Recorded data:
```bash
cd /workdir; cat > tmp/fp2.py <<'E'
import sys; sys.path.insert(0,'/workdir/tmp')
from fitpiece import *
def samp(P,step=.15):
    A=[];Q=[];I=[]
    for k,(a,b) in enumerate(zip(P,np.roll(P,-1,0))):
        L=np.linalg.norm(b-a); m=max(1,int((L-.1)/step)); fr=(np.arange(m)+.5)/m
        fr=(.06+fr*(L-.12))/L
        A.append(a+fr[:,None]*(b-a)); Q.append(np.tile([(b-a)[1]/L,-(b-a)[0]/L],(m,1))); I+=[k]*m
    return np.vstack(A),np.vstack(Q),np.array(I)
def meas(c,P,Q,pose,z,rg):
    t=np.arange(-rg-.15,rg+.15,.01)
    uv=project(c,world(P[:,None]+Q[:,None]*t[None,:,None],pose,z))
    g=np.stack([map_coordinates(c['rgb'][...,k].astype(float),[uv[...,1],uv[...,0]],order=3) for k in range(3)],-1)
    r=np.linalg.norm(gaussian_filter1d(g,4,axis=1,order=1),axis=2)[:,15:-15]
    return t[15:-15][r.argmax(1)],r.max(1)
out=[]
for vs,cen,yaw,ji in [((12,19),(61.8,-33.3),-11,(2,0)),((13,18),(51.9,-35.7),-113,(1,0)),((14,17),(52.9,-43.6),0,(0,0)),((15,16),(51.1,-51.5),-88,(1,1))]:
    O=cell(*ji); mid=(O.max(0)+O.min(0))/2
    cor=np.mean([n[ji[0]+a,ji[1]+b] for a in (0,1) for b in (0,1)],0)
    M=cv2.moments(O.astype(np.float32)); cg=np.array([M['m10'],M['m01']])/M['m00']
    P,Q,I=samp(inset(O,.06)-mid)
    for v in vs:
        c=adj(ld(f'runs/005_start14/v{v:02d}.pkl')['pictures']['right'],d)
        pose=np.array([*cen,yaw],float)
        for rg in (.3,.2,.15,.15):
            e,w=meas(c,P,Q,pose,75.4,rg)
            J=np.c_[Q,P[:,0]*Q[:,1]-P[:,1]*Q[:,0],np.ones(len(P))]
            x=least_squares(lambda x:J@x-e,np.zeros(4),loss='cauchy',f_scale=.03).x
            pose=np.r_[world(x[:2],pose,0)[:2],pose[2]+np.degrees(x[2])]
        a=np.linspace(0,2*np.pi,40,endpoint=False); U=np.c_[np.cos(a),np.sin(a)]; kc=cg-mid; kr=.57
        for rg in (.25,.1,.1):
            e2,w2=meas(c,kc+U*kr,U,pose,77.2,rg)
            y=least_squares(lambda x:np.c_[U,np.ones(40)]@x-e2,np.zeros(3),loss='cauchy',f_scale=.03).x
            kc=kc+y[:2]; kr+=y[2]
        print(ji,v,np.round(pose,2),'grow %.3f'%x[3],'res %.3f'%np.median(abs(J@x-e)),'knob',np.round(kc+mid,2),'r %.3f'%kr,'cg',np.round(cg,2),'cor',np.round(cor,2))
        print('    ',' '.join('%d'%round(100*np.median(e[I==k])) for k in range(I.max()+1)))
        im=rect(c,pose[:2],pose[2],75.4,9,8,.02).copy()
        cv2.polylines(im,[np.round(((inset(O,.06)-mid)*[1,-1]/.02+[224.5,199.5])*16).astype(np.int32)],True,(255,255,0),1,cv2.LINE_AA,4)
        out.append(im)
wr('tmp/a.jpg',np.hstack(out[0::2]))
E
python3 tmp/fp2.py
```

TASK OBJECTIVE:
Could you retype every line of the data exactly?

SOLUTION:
```bash
cd /workdir; cat > tmp/fp2.py <<'E'
import sys; sys.path.insert(0,'/workdir/tmp')
from fitpiece import *
def samp(P,step=.15):
    A=[];Q=[];I=[]
    for k,(a,b) in enumerate(zip(P,np.roll(P,-1,0))):
        L=np.linalg.norm(b-a); m=max(1,int((L-.1)/step)); fr=(np.arange(m)+.5)/m
        fr=(.06+fr*(L-.12))/L
        A.append(a+fr[:,None]*(b-a)); Q.append(np.tile([(b-a)[1]/L,-(b-a)[0]/L],(m,1))); I+=[k]*m
    return np.vstack(A),np.vstack(Q),np.array(I)
def meas(c,P,Q,pose,z,rg):
    t=np.arange(-rg-.15,rg+.15,.01)
    uv=project(c,world(P[:,None]+Q[:,None]*t[None,:,None],pose,z))
    g=np.stack([map_coordinates(c['rgb'][...,k].astype(float),[uv[...,1],uv[...,0]],order=3) for k in range(3)],-1)
    r=np.linalg.norm(gaussian_filter1d(g,4,axis=1,order=1),axis=2)[:,15:-15]
    return t[15:-15][r.argmax(1)],r.max(1)
out=[]
for vs,cen,yaw,ji in [((12,19),(61.8,-33.3),-11,(2,0)),((13,18),(51.9,-35.7),-113,(1,0)),((14,17),(52.9,-43.6),0,(0,0)),((15,16),(51.1,-51.5),-88,(1,1))]:
    O=cell(*ji); mid=(O.max(0)+O.min(0))/2
    cor=np.mean([n[ji[0]+a,ji[1]+b] for a in (0,1) for b in (0,1)],0)
    M=cv2.moments(O.astype(np.float32)); cg=np.array([M['m10'],M['m01']])/M['m00']
    P,Q,I=samp(inset(O,.06)-mid)
    for v in vs:
        c=adj(ld(f'runs/005_start14/v{v:02d}.pkl')['pictures']['right'],d)
        pose=np.array([*cen,yaw],float)
        for rg in (.3,.2,.15,.15):
            e,w=meas(c,P,Q,pose,75.4,rg)
            J=np.c_[Q,P[:,0]*Q[:,1]-P[:,1]*Q[:,0],np.ones(len(P))]
            x=least_squares(lambda x:J@x-e,np.zeros(4),loss='cauchy',f_scale=.03).x
            pose=np.r_[world(x[:2],pose,0)[:2],pose[2]+np.degrees(x[2])]
        a=np.linspace(0,2*np.pi,40,endpoint=False); U=np.c_[np.cos(a),np.sin(a)]; kc=cg-mid; kr=.57
        for rg in (.25,.1,.1):
            e2,w2=meas(c,kc+U*kr,U,pose,77.2,rg)
            y=least_squares(lambda x:np.c_[U,np.ones(40)]@x-e2,np.zeros(3),loss='cauchy',f_scale=.03).x
            kc=kc+y[:2]; kr+=y[2]
        print(ji,v,np.round(pose,2),'grow %.3f'%x[3],'res %.3f'%np.median(abs(J@x-e)),'knob',np.round(kc+mid,2),'r %.3f'%kr,'cg',np.round(cg,2),'cor',np.round(cor,2))
        print('    ',' '.join('%d'%round(100*np.median(e[I==k])) for k in range(I.max()+1)))
        im=rect(c,pose[:2],pose[2],75.4,9,8,.02).copy()
        cv2.polylines(im,[np.round(((inset(O,.06)-mid)*[1,-1]/.02+[224.5,199.5])*16).astype(np.int32)],True,(255,255,0),1,cv2.LINE_AA,4)
        out.append(im)
wr('tmp/a.jpg',np.hstack(out[0::2]))
E
python3 tmp/fp2.py
```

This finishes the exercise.